Question

Given,1 mol of XY(g) and 0.2 mol of Y(g) are mixed in 1 L vessel. At equilibrium, 0.6 mol of Y(g) is present. The value of K for the reaction $XY(g)\rightleftharpoons X(g)+Y(g)$ is:
A. $0.04mol{{L}^{-1}}$
B. $0.06mol{{L}^{-1}}$
C. $0.36mol{{L}^{-1}}$
D. $0.40mol{{L}^{-1}}$

Answer 1

Hint: In the question we are asked to find the value of K which is called as the equilibrium constant for the reaction given and the formula to find equilibrium constant of concentration for the reaction is given as $K=\dfrac{[X][Y]}{[XY]}$ where [X] and [Y] is the concentration of product X and Y and [XY] is the concentration of reactant XY.

Complete answer:
From your chemistry lesson you have learned about the equilibrium constant which is denoted by K of a chemical reaction.
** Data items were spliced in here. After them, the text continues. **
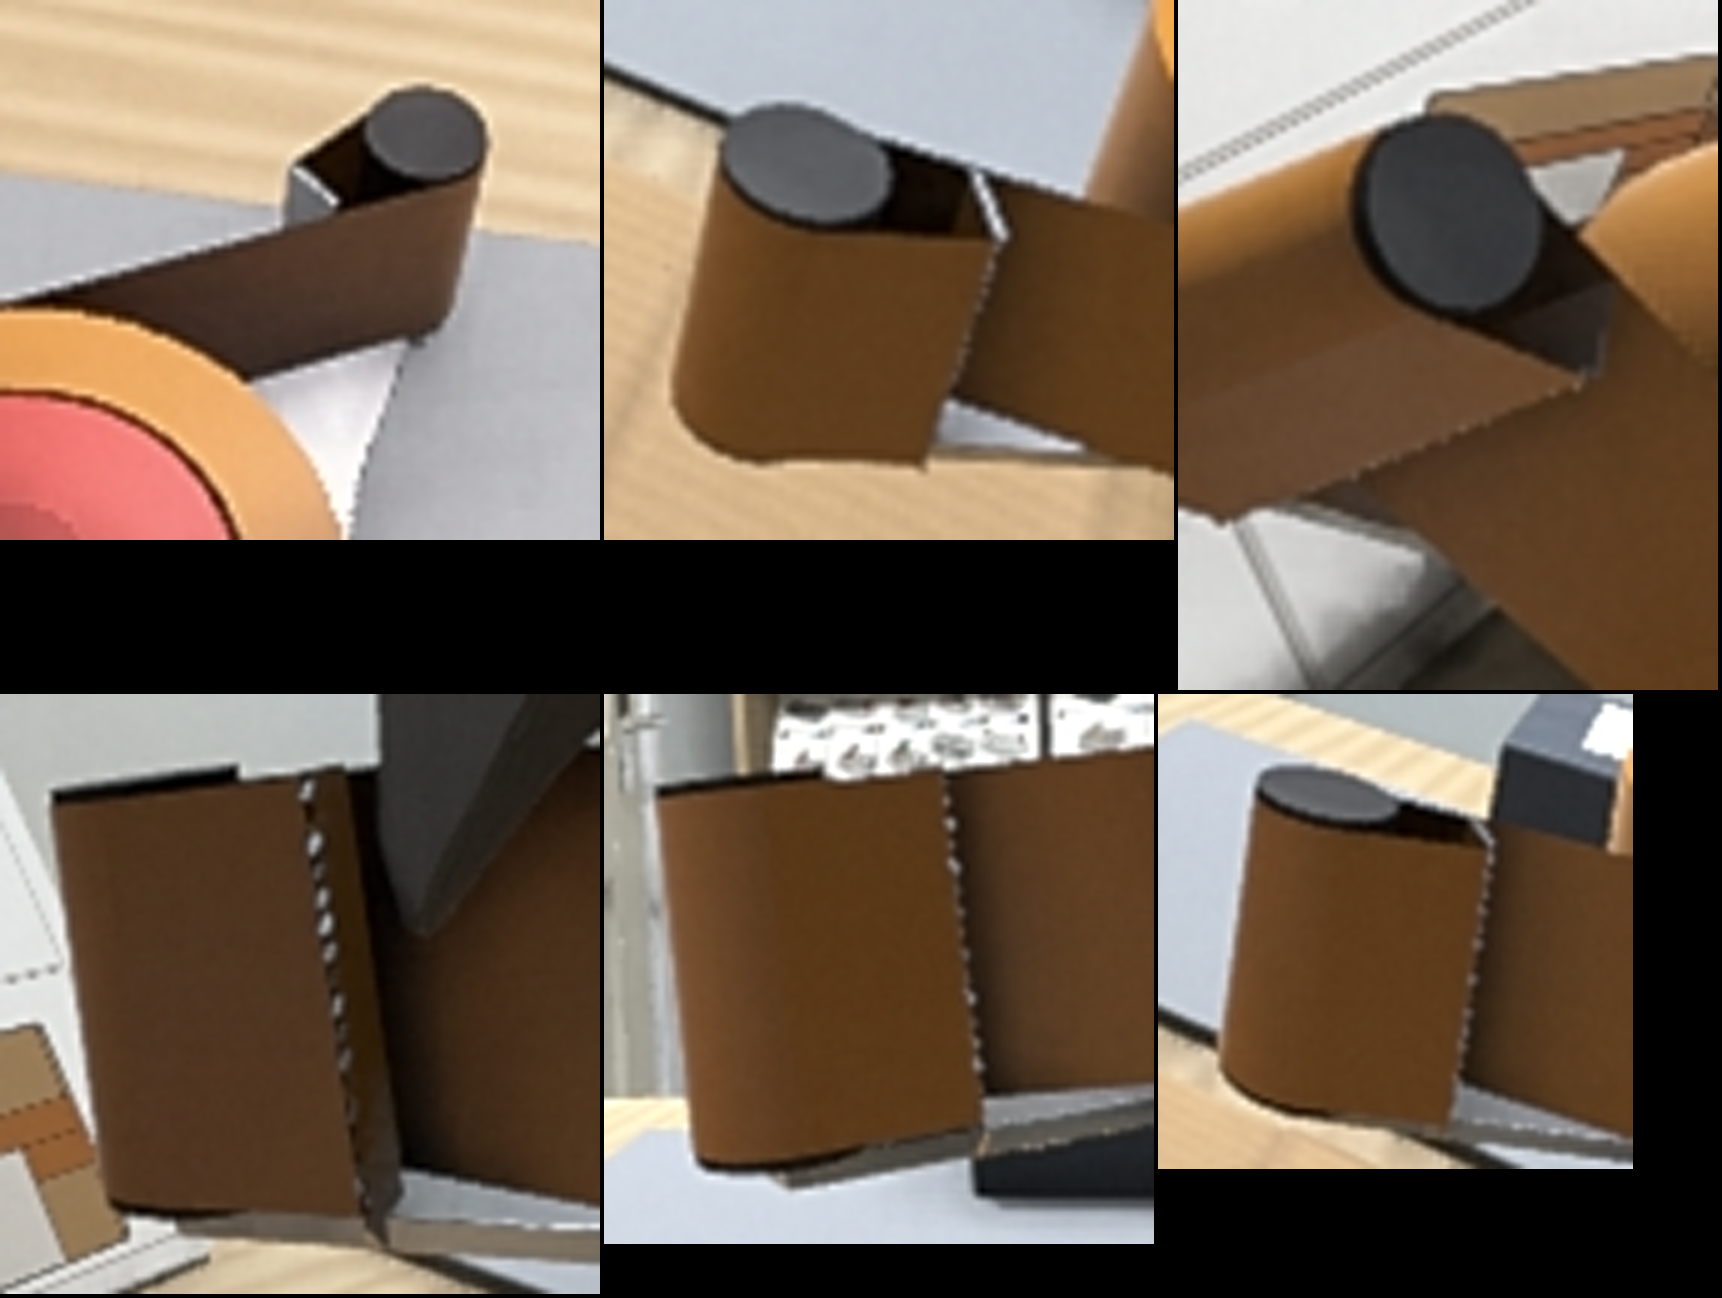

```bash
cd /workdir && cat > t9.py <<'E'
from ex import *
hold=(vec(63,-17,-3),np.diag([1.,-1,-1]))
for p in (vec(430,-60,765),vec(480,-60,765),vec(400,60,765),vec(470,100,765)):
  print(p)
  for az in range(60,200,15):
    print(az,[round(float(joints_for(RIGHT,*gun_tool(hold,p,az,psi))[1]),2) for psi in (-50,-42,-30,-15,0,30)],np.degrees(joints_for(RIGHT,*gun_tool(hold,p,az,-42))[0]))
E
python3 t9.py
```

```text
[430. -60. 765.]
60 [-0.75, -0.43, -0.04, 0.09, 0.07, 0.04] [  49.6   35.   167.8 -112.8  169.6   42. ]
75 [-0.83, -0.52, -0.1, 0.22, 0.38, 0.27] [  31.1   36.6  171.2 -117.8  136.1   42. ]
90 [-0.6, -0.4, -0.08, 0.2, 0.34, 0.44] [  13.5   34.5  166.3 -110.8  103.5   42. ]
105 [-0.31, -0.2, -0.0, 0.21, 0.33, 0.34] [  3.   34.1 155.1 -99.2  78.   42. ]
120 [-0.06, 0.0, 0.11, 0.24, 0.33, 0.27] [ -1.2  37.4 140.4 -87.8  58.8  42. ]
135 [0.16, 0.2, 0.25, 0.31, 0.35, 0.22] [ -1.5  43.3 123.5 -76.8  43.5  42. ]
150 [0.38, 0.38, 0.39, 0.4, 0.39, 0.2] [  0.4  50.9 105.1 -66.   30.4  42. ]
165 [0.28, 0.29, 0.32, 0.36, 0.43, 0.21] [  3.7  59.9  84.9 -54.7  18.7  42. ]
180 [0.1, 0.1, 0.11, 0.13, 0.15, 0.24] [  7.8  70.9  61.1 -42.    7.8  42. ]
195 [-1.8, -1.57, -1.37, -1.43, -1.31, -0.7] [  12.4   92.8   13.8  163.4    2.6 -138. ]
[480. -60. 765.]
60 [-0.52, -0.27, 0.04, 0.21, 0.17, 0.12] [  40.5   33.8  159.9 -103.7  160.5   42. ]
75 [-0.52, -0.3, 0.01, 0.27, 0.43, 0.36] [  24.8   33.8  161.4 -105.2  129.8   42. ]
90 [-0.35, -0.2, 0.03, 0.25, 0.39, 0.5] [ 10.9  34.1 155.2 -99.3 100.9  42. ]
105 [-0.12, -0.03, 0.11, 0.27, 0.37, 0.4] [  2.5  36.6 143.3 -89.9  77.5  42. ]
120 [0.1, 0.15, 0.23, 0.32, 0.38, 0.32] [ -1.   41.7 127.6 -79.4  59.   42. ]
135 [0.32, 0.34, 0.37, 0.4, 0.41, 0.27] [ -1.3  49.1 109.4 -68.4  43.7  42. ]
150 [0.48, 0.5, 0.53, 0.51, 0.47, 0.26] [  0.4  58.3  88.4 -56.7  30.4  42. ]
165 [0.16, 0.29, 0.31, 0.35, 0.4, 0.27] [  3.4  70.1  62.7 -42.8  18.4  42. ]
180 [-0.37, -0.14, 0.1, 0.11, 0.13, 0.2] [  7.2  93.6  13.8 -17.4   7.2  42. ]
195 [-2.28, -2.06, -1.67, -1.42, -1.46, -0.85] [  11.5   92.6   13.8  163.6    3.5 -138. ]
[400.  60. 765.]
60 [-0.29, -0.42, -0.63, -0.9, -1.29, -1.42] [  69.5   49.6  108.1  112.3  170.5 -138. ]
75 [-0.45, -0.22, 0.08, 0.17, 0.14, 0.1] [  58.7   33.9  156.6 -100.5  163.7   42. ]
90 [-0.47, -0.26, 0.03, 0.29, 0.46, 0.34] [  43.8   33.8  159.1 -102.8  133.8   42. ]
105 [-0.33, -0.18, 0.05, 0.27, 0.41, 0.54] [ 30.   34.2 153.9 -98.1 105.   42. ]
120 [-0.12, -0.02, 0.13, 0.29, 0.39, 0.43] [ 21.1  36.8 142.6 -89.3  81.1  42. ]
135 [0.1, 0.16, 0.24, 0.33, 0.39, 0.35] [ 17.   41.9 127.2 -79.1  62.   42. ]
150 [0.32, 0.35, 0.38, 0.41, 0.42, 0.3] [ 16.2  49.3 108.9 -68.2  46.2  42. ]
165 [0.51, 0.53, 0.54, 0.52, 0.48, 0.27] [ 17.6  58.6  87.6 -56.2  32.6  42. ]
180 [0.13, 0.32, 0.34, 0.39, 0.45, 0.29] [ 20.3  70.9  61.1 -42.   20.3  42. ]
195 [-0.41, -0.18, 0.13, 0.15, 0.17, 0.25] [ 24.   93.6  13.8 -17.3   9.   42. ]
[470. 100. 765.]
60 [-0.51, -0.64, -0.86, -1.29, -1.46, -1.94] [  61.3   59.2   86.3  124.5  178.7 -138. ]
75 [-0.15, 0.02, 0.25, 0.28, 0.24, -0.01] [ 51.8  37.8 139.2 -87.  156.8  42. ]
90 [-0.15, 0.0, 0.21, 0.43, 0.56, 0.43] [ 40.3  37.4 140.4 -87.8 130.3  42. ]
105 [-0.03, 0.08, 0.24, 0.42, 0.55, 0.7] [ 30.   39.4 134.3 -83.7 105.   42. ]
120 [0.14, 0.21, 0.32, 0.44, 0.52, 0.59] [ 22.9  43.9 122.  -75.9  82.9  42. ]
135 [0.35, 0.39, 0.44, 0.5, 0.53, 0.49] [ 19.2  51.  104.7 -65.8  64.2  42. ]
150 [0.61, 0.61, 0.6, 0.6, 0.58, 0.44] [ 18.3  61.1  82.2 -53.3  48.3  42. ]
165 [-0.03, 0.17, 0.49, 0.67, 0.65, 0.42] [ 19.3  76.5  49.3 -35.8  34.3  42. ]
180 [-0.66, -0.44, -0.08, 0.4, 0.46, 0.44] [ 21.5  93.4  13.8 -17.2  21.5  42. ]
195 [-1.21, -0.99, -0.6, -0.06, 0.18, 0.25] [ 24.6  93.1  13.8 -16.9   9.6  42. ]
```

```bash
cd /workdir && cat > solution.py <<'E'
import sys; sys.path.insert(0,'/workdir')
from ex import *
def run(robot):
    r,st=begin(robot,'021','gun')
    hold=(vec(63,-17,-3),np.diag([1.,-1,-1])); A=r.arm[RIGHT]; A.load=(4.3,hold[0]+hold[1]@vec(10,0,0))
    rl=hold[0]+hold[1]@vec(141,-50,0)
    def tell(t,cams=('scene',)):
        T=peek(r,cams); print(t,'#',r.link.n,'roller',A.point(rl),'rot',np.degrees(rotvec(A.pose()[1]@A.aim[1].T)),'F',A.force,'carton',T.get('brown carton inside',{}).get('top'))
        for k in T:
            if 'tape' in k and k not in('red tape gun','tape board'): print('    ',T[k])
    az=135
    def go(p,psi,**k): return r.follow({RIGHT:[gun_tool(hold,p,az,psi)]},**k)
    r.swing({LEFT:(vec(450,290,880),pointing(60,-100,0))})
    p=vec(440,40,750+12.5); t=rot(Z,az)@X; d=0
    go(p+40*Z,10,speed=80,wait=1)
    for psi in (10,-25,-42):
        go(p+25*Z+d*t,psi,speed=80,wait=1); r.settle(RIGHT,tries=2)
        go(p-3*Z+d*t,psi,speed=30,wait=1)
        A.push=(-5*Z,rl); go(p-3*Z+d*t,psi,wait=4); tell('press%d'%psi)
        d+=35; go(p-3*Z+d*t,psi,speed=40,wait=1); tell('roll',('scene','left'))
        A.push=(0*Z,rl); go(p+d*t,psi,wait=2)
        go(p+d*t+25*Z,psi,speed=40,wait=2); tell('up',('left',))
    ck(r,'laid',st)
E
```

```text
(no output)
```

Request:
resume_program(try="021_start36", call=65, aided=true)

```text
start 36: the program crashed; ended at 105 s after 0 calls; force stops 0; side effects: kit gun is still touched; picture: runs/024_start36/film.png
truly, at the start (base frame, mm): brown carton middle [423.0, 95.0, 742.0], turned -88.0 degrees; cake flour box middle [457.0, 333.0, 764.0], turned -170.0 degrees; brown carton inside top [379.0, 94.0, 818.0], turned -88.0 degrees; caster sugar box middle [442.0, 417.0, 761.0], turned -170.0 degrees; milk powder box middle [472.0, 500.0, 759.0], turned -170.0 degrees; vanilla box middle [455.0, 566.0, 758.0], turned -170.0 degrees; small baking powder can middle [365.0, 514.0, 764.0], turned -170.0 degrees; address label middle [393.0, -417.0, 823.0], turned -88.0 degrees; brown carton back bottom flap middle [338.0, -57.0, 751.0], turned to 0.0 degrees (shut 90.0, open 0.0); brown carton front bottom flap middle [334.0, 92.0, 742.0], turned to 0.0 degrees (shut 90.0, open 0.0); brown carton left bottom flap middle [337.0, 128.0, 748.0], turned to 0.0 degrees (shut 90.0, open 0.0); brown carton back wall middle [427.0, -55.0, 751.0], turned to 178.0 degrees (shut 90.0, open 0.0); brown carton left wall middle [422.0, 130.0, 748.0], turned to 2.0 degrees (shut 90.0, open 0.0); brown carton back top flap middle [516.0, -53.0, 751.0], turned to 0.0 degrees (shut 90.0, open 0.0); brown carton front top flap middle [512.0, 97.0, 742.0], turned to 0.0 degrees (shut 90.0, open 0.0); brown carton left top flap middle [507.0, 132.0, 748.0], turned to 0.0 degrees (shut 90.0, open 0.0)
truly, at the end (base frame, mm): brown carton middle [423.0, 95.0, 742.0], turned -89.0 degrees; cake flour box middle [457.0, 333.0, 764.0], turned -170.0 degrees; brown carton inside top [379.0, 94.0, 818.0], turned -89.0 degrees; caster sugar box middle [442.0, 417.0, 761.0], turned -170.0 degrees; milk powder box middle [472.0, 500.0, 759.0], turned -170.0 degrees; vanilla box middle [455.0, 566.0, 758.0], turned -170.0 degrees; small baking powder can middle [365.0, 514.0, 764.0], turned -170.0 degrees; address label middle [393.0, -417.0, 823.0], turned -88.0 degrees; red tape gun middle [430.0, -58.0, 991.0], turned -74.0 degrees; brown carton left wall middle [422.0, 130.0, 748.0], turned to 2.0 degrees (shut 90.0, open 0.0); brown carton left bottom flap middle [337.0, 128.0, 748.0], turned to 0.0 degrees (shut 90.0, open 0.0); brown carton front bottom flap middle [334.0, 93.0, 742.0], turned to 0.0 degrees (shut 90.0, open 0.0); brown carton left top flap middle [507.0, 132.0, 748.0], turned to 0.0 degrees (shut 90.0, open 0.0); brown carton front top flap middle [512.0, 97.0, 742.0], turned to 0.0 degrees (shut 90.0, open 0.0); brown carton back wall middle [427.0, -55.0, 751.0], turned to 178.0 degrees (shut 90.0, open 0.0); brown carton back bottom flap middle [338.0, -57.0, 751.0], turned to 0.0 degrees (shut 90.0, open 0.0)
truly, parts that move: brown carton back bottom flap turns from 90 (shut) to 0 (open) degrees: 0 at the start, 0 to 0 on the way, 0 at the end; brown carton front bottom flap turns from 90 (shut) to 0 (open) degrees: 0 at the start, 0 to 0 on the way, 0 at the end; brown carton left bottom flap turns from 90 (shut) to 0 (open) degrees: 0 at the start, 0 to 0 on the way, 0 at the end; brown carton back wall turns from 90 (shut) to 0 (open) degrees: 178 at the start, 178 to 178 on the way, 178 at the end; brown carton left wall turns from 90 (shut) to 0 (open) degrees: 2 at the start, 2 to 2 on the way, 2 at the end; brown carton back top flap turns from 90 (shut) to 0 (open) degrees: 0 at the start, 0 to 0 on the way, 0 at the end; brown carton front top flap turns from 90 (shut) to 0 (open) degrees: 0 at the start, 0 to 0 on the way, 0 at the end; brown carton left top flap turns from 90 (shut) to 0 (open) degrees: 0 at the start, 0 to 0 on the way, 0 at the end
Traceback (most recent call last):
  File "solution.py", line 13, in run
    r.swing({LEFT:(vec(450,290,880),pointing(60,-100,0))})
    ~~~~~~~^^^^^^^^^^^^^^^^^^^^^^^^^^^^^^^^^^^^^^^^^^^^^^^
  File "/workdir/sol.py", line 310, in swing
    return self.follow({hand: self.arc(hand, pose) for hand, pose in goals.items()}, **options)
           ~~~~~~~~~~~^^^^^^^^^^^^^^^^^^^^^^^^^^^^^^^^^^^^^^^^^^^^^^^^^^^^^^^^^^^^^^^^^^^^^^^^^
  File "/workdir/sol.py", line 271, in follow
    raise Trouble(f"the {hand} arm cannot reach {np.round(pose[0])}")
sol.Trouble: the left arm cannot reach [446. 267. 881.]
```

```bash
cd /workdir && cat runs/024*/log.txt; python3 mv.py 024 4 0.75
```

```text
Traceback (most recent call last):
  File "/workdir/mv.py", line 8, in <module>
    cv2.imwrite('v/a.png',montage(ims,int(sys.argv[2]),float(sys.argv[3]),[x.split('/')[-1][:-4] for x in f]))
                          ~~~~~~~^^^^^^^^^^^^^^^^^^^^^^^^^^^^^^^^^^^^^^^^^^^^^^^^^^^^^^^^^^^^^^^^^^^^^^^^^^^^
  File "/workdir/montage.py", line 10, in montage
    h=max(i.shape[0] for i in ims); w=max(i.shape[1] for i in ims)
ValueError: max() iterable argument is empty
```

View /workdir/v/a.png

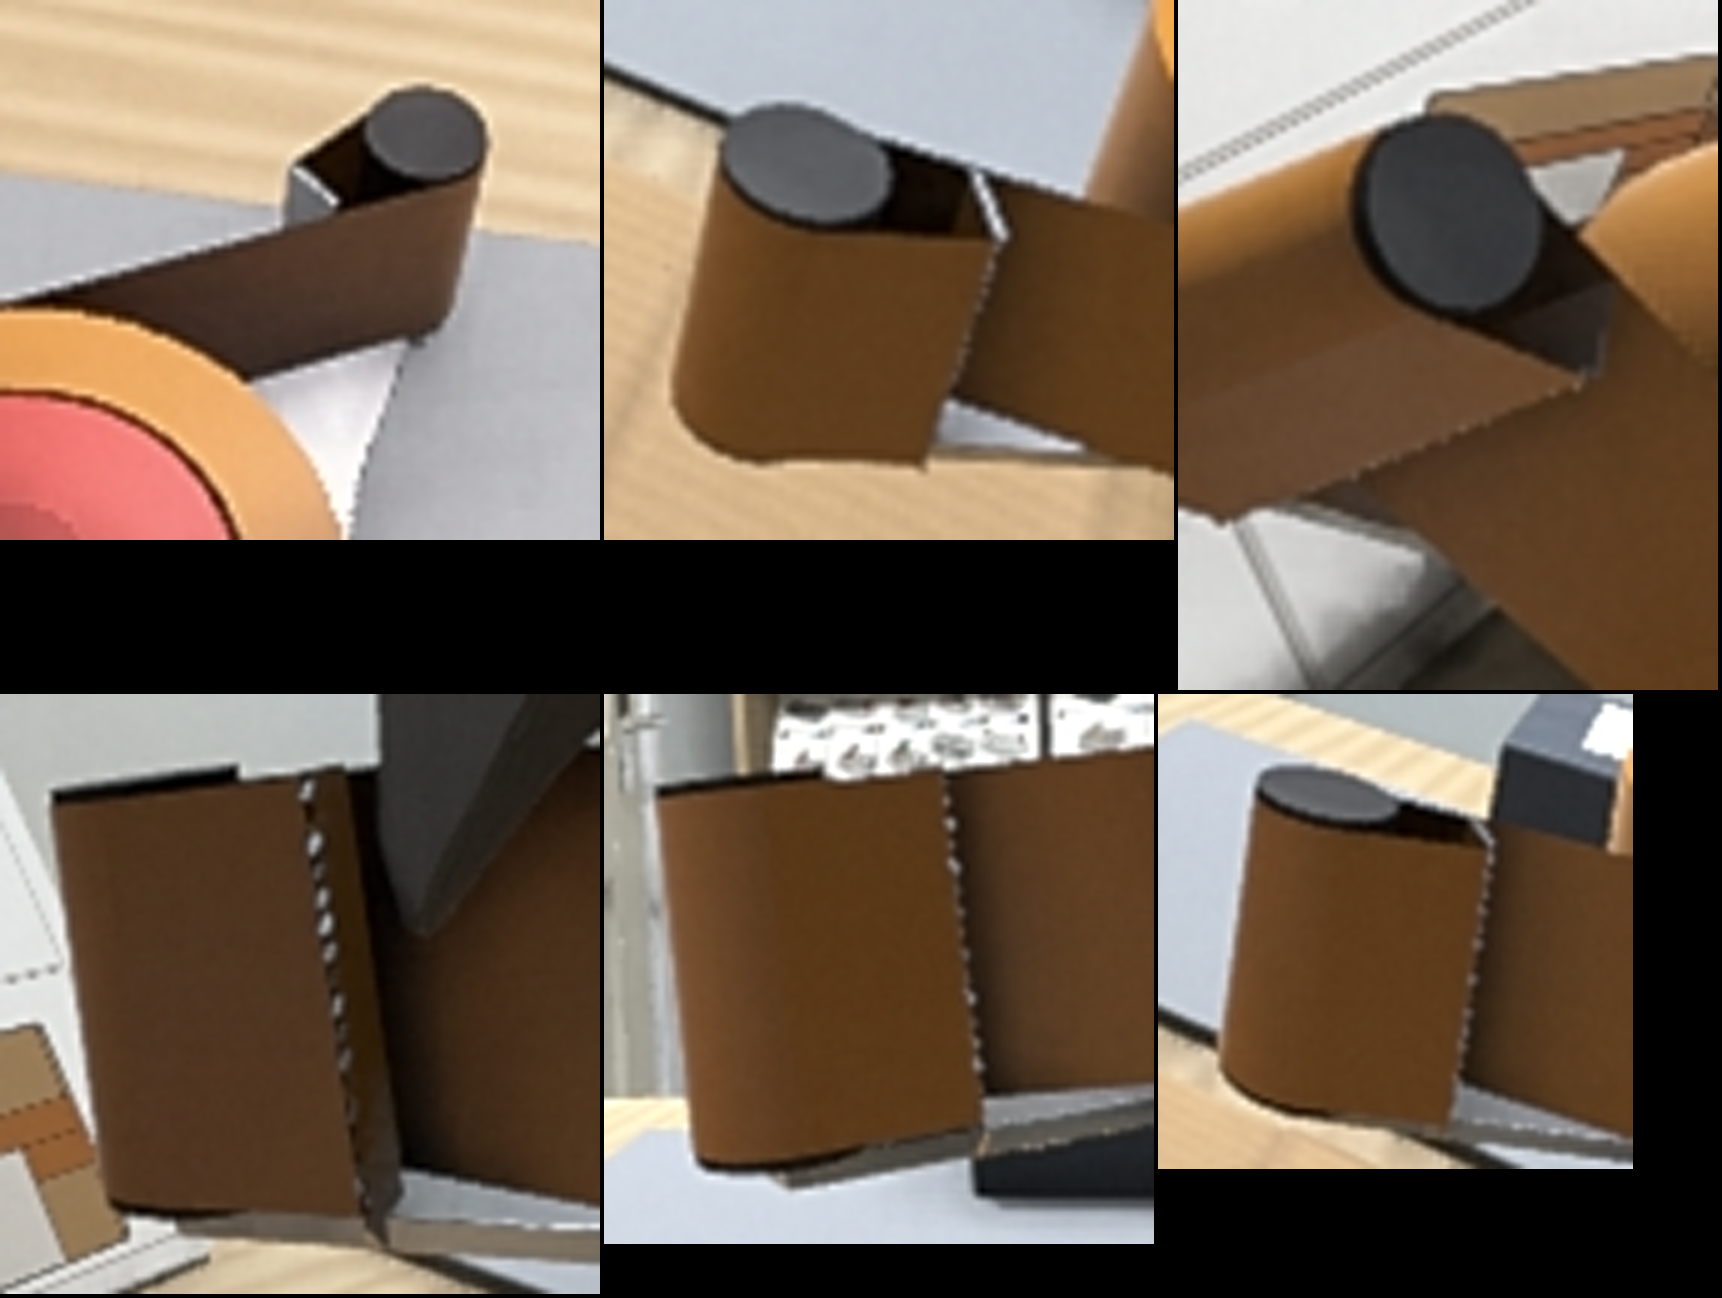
The equilibrium constant (K) for a chemical reaction gives the relationship between the products and the reactants when the chemical reaction reaches the equilibrium.
Here we have to find the equilibrium constant of the concentration of the chemical reaction. So, the equilibrium constant of concentration for the chemical reaction which is denoted by ${{K}_{c}}$ at equilibrium
Is defined as the ratio of the concentration of the product to the concentration of reactant , each of them raised to their respective stoichiometry.
So, the expression for the equilibrium constant of the reaction given in the question will be:
\[XY(g)\rightleftharpoons X(g)+Y(g)\]
\[{{K}_{c}}=\dfrac{[X][Y]}{[XY]}\]………… (1)
Now, we have to find the concentration of X, Y and XY. You should know that equilibrium constant is measured in moles per litre. So, in the question the initial concentration of XY is given as 1 moles in 1 L and the initial concentration of Y is given as 0.2 in 1 L and for final concentration at equilibrium the moles for Y is given as 0.6 in 1 L.
So,
  \[\begin{align}
  & \underset{\text{at initial concentration}}{\mathop{{}}}\,\underset{\text{0}\text{.1}}{\mathop{\text{XY}}}\,\text{(g)}\rightleftharpoons \underset{\text{0}}{\mathop{\text{X}}}\,\text{(g)+}\underset{\text{0}\text{.2}}{\mathop{\text{Y}}}\,\text{(g)} \\
 & \underset{\text{at eqilibrium}}{\mathop{{}}}\,\text{ }\underset{\text{(0}\text{.1-x)}}{\mathop{\text{ XY}}}\,\text{(g)}\rightleftharpoons \underset{\text{x}}{\mathop{\text{X}}}\,\text{(g)+}\underset{\text{0}\text{.2+x}}{\mathop{\text{Y}}}\,\text{(g)} \\
\end{align}\]
(where x is the dissociation constant)

Now, in the question it is given that at equilibrium the concentration of Y is given as 0.6 mol per liter. Therefore the concentration of Y will be given as:
\[0.2+x=0.6\]
\[\therefore x=0.4\]
So, by knowing the value of x we can also find the concentration of X and XY at equilibrium and it will be given as:
\[[XY]=(1-0.4)=0.6=\dfrac{0.6}{1}=0.6mol{{L}^{-1}}\]
\[[X]=0.4=\dfrac{0.4}{1}=0.4mol{{L}^{-1}}\]
\[[Y]=0.6=\dfrac{0.6}{1}=0.6mol{{L}^{-1}}\]
By putting all the values in equation (1) we will get:
\[{{K}_{c}}=\dfrac{[0.4][0.6]}{[0.6]}=0.4mol{{L}^{-1}}\]
Therefore the value of K will be $0.40mol{{L}^{-1}}$

Thus the correct option will be (D).

Note:
As we know that the expression for concentration is given as $Concentration=\dfrac{moles}{Volume(L)}$. Therefore we have divided the moles of X, Y and XY with 1 L to find the concentration of each of them. Equilibrium constant can also be written in terms of partial pressure if the reaction involves gases.